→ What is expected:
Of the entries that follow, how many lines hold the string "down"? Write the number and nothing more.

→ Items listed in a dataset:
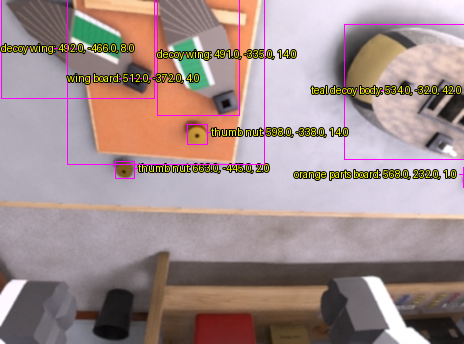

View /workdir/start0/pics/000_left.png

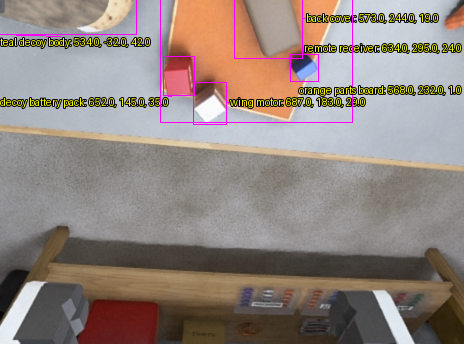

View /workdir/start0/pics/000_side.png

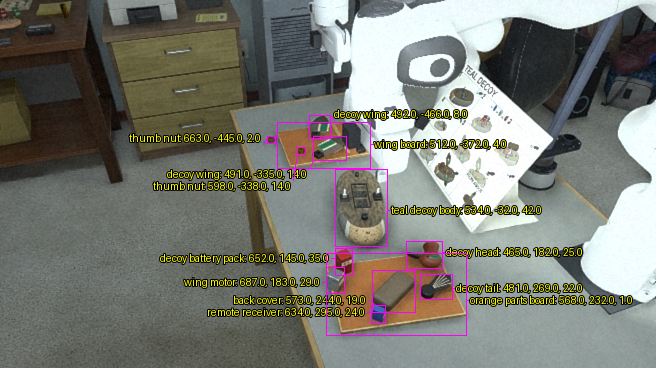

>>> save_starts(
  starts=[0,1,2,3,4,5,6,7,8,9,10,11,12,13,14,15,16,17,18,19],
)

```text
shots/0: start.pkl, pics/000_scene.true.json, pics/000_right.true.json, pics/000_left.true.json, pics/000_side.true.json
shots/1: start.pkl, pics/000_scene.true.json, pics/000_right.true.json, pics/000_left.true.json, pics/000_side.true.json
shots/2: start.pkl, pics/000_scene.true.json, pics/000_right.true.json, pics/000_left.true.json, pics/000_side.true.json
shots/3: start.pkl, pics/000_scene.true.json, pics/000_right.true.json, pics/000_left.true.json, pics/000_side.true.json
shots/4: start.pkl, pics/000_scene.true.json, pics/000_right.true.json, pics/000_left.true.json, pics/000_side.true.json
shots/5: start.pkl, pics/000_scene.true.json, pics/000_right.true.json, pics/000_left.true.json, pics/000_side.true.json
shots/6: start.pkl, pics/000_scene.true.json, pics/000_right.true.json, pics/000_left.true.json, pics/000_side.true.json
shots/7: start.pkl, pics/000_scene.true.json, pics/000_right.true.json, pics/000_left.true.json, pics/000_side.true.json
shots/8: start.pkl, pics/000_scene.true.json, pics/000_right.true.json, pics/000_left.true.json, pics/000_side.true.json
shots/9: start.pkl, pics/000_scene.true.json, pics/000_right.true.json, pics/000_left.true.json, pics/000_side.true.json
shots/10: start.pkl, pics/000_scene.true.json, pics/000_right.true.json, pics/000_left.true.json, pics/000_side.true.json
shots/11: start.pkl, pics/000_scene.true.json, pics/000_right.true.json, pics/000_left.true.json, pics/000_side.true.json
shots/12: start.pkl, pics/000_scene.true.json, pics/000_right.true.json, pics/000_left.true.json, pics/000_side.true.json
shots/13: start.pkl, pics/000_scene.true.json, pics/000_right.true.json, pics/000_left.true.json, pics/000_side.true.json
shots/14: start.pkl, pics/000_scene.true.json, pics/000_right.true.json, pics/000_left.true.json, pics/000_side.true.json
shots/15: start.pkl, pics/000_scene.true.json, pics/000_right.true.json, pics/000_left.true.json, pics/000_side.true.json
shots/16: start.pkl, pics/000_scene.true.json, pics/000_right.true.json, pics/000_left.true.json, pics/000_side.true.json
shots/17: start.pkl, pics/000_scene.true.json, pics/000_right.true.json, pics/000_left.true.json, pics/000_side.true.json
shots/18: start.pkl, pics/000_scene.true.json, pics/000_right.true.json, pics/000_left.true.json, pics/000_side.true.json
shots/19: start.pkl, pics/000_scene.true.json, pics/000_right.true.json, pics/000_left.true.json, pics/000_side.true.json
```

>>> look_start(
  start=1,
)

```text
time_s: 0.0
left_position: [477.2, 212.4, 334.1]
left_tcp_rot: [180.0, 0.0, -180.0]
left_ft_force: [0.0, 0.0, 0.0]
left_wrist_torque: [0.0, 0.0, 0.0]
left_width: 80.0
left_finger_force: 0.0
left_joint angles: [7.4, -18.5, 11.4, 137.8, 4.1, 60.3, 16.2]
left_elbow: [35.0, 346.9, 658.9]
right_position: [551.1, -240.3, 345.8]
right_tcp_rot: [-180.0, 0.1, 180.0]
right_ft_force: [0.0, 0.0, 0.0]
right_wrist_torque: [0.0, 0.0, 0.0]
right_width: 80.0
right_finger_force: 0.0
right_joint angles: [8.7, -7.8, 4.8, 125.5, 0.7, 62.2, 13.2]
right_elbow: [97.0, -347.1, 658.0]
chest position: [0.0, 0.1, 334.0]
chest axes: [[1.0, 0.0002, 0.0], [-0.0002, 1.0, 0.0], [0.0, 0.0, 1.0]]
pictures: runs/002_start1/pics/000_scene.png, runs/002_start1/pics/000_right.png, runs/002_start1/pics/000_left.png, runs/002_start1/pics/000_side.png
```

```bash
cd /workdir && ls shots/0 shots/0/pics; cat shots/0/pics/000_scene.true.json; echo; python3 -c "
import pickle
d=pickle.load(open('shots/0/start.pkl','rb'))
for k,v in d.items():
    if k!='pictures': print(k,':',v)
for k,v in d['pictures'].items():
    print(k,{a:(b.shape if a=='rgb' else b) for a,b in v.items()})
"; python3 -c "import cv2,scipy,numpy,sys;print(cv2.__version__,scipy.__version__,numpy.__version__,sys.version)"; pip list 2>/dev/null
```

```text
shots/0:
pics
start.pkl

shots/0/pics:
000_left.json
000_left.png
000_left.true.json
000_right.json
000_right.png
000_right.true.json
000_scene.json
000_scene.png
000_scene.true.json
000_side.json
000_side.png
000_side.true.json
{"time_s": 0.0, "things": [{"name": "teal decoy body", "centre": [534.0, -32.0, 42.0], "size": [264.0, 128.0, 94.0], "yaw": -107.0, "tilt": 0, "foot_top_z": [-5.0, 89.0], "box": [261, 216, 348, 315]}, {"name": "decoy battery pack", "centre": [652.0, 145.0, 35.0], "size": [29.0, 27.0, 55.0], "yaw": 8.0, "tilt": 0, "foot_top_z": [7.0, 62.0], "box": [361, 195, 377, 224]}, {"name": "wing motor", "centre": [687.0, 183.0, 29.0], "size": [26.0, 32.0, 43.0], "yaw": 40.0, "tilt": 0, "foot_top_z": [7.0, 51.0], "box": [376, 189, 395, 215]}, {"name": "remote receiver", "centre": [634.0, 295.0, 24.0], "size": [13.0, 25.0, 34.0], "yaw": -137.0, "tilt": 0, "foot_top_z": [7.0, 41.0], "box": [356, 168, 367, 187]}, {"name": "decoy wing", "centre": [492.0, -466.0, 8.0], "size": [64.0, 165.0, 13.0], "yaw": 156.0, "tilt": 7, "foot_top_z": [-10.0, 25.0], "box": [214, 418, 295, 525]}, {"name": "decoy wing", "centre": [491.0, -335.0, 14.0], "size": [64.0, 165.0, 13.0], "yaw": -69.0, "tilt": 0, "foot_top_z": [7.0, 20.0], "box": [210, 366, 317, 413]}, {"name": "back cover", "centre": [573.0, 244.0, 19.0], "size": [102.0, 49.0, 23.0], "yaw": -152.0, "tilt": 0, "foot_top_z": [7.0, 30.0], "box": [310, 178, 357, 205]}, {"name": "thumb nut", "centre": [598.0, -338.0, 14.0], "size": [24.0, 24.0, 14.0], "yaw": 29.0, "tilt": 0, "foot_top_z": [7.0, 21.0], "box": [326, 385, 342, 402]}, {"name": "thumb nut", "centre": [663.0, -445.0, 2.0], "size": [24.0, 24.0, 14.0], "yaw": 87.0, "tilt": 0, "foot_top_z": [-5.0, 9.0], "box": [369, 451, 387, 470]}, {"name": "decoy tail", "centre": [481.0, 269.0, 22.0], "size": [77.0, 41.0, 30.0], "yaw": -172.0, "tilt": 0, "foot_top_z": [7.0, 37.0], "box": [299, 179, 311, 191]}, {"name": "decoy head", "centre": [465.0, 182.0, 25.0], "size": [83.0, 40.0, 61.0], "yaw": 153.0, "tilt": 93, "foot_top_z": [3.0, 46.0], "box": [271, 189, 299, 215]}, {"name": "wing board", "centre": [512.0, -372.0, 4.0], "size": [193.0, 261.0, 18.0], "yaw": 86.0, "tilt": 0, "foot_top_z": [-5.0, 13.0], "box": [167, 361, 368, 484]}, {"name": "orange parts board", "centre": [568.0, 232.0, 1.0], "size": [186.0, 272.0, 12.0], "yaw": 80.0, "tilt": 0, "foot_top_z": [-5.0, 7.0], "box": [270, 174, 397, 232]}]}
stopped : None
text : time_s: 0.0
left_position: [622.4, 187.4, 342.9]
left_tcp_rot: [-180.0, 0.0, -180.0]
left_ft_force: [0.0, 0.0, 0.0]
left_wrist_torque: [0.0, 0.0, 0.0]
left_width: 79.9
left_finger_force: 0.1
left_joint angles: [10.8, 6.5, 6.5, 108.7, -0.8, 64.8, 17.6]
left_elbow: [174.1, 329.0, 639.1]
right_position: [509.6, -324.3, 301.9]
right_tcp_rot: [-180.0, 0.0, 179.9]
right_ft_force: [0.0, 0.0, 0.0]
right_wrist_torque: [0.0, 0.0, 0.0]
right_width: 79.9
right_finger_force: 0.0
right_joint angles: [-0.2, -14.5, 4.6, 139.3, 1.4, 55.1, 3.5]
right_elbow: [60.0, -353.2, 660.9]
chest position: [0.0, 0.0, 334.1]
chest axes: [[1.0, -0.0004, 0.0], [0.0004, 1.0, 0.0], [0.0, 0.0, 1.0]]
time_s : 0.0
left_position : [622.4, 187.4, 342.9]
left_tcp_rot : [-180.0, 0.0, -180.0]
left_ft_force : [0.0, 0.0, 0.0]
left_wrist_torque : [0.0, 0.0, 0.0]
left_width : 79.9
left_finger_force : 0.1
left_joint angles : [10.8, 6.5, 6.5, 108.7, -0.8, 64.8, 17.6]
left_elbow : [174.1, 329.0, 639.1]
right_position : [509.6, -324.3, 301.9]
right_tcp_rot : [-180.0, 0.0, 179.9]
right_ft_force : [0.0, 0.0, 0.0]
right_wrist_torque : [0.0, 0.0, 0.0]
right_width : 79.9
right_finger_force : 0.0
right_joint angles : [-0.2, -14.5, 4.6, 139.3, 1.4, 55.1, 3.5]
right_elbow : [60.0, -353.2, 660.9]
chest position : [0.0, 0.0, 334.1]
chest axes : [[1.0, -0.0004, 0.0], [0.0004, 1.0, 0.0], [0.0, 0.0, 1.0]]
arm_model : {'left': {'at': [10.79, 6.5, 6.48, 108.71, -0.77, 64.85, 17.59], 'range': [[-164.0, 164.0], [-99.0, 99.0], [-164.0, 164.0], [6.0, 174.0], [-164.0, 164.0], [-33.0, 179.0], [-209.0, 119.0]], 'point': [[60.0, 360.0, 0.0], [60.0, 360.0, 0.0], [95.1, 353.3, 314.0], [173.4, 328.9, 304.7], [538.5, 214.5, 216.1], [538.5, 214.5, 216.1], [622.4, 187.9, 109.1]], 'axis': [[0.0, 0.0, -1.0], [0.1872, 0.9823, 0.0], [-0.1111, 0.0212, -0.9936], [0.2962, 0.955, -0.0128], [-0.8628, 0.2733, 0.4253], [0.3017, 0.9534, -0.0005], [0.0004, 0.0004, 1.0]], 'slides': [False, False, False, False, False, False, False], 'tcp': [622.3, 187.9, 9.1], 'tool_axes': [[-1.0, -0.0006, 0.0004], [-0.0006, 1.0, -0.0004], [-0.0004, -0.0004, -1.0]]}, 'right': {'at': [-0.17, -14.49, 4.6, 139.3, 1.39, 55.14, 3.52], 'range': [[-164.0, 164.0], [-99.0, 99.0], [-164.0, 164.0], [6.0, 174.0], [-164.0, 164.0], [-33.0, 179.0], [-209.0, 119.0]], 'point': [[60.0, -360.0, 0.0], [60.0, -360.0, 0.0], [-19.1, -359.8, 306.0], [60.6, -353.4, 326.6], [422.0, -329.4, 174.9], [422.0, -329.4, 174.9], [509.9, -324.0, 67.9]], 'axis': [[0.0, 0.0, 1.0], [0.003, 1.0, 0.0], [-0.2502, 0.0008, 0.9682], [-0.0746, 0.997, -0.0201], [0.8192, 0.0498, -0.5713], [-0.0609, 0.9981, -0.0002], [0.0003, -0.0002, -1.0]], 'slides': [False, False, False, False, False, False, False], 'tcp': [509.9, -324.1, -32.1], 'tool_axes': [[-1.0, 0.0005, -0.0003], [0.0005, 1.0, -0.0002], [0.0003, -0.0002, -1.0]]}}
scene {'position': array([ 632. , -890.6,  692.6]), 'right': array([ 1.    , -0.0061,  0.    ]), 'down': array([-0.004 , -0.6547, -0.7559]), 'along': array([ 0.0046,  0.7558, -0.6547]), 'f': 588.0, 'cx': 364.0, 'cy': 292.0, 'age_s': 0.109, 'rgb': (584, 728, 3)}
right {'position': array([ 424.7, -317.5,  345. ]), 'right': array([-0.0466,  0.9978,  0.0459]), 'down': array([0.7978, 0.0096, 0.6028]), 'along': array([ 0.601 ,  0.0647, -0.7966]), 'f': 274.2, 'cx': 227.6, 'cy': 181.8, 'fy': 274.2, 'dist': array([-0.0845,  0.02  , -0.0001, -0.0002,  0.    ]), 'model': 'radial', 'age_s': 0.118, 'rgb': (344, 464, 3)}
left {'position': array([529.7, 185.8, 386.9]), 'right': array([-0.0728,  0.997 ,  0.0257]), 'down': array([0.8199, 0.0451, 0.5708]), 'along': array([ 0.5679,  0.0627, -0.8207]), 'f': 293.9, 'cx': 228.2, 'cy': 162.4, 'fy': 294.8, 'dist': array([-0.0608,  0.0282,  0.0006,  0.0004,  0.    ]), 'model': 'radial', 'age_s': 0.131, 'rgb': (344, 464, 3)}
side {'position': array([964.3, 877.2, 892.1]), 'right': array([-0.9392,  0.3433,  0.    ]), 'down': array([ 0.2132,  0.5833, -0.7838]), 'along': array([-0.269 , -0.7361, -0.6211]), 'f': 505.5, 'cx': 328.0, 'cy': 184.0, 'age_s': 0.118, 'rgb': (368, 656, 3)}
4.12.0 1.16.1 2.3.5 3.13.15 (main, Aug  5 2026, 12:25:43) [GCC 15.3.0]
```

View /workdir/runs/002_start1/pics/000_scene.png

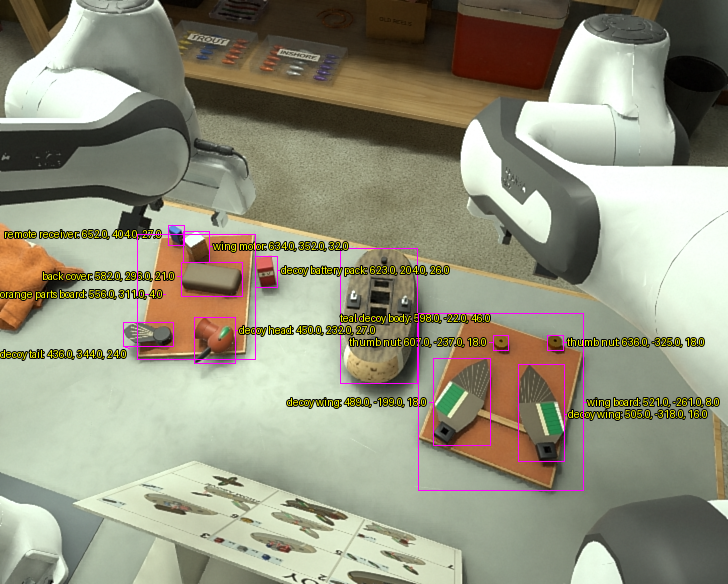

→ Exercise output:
4